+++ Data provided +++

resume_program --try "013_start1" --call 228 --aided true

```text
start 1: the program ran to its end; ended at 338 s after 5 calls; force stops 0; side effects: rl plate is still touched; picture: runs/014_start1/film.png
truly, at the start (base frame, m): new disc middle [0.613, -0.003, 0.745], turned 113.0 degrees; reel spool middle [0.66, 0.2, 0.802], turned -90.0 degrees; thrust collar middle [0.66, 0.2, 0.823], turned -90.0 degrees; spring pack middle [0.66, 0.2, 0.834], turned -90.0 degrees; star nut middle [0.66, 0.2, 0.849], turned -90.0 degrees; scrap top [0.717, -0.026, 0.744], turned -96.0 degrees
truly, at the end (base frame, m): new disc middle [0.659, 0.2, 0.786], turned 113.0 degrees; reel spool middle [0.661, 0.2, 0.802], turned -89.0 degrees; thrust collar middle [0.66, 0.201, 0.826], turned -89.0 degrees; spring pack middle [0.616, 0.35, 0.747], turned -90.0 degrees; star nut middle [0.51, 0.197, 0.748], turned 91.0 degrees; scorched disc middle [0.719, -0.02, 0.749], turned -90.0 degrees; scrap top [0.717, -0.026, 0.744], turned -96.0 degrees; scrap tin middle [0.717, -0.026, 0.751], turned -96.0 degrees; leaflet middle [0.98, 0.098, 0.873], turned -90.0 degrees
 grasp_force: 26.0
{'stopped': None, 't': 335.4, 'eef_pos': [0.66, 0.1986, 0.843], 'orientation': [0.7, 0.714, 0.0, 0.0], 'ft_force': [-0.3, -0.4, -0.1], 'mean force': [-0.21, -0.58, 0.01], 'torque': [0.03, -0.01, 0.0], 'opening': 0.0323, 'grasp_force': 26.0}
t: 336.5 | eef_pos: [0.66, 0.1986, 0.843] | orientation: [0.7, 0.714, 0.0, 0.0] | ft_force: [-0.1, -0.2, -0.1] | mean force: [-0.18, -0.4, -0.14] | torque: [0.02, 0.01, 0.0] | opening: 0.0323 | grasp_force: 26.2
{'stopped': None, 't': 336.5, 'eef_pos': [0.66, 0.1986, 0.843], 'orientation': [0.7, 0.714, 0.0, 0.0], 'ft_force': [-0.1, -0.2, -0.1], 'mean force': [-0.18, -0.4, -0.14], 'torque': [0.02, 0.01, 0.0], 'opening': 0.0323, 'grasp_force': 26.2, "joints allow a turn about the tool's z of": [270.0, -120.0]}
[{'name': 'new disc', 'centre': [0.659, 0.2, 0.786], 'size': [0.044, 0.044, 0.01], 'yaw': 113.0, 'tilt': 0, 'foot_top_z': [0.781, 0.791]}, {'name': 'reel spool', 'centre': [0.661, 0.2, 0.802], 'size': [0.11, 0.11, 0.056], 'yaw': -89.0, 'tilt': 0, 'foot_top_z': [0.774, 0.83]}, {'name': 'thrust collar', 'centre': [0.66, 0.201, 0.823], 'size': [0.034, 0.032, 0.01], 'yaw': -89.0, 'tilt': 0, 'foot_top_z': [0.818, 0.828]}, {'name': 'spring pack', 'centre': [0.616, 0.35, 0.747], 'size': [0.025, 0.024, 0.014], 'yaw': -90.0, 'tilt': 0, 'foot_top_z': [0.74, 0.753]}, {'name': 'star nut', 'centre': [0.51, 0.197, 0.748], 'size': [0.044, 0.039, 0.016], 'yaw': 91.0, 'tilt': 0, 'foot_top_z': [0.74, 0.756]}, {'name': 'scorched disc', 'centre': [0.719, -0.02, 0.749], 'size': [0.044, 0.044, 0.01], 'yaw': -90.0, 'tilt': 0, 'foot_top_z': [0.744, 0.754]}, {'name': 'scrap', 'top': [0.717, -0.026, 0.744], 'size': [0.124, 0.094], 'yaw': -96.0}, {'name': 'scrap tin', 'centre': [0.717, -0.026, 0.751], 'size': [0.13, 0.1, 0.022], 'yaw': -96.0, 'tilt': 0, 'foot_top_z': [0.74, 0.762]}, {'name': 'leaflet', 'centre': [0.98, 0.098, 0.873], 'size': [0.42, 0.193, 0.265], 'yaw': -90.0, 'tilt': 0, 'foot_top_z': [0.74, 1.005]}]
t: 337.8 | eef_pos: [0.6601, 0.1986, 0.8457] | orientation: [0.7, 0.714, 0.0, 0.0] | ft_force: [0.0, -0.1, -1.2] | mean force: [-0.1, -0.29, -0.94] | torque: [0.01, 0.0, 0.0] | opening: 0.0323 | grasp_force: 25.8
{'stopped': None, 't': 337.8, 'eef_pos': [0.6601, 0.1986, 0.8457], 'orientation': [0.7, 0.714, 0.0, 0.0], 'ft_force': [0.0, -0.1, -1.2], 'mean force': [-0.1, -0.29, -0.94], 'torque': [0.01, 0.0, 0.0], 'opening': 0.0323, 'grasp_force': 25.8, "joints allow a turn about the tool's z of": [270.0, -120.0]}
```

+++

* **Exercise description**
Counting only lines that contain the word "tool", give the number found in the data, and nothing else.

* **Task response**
2